Wednesday, August 1, 2018

Greek Pasta Salad

A delicious pasta, meat and cheese combination with a homemade dressing. It serves a crowd and is great for a picnic."


  • 1 pound Rotini pasta
  • 1/4 pound Genoa salami, chopped
  • 1/4 pound pepperoni sausage, chopped
  • 1/2 pound Asiago cheese, diced
  • 1 (3 ounce) can black olives, drained and chopped
  • 1 red bell pepper, diced
  • 1 yellow bell pepper, chopped
  • 3 green onions, chopped fine
  • 3 tomatoes, chopped
  • Pepperchini's to taste

  • 1 (.7 ounce) package dry Italian-style salad dressing mix

  • Newman's Own Light Balsamic Vinegrette.


  1. Cook the pasta in a large pot of salted boiling water until al dente.
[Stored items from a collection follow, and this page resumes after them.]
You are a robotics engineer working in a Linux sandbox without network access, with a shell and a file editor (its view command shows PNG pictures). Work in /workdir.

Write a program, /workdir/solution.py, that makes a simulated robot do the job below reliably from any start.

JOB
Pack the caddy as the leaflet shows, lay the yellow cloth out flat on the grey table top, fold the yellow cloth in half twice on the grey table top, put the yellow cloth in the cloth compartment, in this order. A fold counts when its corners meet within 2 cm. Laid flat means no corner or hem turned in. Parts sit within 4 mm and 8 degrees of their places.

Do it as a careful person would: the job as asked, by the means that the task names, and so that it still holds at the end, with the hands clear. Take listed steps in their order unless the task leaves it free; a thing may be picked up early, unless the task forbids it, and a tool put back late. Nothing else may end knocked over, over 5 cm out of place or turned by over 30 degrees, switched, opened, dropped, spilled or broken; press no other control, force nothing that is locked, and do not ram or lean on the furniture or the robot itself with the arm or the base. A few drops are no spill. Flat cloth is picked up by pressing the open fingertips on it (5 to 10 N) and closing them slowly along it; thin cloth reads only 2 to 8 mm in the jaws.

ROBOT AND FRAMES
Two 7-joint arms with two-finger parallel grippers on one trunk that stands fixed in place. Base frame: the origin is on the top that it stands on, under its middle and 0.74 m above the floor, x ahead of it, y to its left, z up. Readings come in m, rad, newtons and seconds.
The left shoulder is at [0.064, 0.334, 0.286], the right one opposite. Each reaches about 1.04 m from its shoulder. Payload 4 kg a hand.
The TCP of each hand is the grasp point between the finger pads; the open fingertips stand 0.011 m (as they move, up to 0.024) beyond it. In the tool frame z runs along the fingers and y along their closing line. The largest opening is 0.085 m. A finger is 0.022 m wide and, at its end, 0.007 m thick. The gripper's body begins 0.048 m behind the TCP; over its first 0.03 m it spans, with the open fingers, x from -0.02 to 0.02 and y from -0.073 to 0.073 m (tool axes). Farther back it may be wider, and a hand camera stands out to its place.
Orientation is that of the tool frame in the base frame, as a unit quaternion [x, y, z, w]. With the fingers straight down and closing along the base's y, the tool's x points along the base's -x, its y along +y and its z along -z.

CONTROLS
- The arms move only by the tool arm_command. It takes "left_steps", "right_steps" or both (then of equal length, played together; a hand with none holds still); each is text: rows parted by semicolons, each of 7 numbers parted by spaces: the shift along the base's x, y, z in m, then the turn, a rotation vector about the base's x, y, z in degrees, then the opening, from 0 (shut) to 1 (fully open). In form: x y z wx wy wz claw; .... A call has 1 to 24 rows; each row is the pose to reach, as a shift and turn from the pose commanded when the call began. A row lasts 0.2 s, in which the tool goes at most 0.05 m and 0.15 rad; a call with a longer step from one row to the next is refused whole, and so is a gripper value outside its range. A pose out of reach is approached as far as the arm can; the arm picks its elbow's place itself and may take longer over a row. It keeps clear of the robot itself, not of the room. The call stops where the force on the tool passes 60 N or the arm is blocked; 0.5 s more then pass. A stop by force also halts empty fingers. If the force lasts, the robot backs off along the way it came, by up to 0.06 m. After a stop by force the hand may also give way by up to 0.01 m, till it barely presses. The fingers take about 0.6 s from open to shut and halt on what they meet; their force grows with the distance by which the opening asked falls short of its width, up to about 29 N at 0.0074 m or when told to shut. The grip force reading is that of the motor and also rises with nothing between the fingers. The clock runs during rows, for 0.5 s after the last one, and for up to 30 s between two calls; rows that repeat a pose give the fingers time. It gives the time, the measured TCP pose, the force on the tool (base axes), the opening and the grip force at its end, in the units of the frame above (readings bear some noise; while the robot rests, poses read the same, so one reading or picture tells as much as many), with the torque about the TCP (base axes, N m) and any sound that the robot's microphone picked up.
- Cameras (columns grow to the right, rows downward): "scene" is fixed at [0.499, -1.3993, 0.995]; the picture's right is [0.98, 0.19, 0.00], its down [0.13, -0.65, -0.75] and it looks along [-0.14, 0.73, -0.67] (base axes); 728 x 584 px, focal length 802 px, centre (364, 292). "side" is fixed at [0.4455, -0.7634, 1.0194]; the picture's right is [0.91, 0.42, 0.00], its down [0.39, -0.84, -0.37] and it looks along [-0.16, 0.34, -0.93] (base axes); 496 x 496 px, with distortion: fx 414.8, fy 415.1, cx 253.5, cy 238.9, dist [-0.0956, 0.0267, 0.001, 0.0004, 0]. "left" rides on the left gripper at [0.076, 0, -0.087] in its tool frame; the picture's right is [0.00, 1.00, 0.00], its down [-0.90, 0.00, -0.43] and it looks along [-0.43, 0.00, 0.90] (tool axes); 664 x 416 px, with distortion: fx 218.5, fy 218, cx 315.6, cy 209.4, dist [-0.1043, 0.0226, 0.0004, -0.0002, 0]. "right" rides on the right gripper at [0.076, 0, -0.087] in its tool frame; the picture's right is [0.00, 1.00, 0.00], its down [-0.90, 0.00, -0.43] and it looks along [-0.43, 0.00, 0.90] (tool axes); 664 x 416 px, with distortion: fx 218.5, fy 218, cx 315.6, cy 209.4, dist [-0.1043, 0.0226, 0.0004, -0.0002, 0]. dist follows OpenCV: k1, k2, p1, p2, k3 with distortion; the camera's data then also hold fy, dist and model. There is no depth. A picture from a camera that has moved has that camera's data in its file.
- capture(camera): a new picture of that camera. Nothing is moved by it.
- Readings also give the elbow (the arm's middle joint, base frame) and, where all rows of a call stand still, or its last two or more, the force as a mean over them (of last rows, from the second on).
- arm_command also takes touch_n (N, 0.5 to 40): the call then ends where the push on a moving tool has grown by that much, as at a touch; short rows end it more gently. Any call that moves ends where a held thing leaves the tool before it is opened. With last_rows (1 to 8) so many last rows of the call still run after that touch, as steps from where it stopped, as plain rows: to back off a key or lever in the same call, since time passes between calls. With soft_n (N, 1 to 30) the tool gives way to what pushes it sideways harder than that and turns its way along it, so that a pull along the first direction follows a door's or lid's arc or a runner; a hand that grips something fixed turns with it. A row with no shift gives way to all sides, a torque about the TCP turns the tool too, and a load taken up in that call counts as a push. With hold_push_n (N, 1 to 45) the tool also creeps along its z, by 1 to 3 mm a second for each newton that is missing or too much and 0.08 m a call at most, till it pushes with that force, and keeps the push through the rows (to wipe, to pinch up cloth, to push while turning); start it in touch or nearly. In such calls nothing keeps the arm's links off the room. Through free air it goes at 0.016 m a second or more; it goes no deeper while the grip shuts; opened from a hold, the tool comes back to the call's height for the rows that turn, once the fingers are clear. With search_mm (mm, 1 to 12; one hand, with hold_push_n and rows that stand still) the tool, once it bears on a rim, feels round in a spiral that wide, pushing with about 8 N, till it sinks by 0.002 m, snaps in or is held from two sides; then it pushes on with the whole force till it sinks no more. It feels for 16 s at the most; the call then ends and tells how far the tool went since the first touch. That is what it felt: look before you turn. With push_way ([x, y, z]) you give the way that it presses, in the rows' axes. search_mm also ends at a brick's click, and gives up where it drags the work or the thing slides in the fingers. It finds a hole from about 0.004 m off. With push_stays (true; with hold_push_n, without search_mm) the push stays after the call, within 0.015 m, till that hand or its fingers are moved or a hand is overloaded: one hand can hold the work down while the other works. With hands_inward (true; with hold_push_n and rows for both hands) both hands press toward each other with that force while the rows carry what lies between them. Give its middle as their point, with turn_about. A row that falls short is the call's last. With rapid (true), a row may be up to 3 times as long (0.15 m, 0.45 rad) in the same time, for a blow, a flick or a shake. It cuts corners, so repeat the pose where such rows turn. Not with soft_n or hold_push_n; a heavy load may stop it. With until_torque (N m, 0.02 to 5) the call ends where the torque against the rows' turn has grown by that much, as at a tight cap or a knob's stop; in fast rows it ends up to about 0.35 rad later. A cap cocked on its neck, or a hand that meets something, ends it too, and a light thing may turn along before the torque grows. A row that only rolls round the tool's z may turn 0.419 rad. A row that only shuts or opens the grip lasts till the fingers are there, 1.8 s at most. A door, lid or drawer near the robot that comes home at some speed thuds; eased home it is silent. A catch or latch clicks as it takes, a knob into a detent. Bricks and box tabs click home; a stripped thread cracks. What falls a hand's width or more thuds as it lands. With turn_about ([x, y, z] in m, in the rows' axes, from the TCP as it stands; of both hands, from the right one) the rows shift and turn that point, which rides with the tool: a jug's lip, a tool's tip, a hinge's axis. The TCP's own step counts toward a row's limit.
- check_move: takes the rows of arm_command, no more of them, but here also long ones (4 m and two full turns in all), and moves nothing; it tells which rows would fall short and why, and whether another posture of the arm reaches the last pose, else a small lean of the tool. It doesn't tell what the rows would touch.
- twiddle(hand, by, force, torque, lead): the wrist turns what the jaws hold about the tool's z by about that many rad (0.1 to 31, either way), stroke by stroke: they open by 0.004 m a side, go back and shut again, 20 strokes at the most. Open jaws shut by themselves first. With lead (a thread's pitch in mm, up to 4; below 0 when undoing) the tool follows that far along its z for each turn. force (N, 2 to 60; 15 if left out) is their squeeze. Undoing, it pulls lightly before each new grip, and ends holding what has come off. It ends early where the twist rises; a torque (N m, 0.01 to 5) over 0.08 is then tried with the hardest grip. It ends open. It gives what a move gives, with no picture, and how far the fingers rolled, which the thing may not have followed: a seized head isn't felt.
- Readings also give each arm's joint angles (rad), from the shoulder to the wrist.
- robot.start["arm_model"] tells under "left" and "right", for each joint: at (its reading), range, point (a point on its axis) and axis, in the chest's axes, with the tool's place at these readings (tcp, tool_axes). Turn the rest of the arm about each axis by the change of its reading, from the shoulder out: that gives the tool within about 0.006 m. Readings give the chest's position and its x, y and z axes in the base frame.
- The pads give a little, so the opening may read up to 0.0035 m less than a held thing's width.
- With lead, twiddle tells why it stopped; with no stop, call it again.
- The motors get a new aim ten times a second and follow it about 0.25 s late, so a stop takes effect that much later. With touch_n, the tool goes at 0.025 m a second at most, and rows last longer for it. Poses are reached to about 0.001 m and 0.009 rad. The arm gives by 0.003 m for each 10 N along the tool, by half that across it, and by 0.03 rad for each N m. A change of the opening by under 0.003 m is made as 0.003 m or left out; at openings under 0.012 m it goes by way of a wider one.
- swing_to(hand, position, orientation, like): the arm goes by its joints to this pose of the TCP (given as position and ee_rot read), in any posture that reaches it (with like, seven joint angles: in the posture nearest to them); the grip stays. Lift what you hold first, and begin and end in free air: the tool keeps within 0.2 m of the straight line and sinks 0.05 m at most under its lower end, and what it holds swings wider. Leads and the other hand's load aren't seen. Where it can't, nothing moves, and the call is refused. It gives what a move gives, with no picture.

Drain, and cool under cold water.
  2. In a large bowl, combine the pasta, salami, pepperoni, Asiago cheese, black olives, red bell pepper, green bell pepper and tomatoes. Stir in the envelope of dressing mix. Cover, and refrigerate for at least one hour.
  3. Just before serving, pour dressing over the salad, and mix well.

Shauna's Chinese Chicken Salad


  • 1 (3 ounce) package chicken flavored ramen noodles
  • 1/4 cup butter
  • 1/2 cup sesame seeds, toasted
  • 1/2 cup blanched slivered almonds
  • 1 large head napa cabbage, shredded
  • 6 green onions, chopped
  • 2 C cooked Chicken, can be breaded or not (Costco shredded rotisserie is wonderful for this)

  • 1/4 cup vegetable oil
  • 1/4 cup rice wine vinegar
  • 1 tablespoon soy sauce
  • 1 tablespoon sesame oil
  • 1/8 cup white sugar


Crush noodles, place them in a medium skillet and brown in butter over medium heat. Add almonds and sesame seeds. Stir often to prevent burning. Add seasoning mix from noodles and cool. Toss in a large bowl with cabbage, chicken and onions.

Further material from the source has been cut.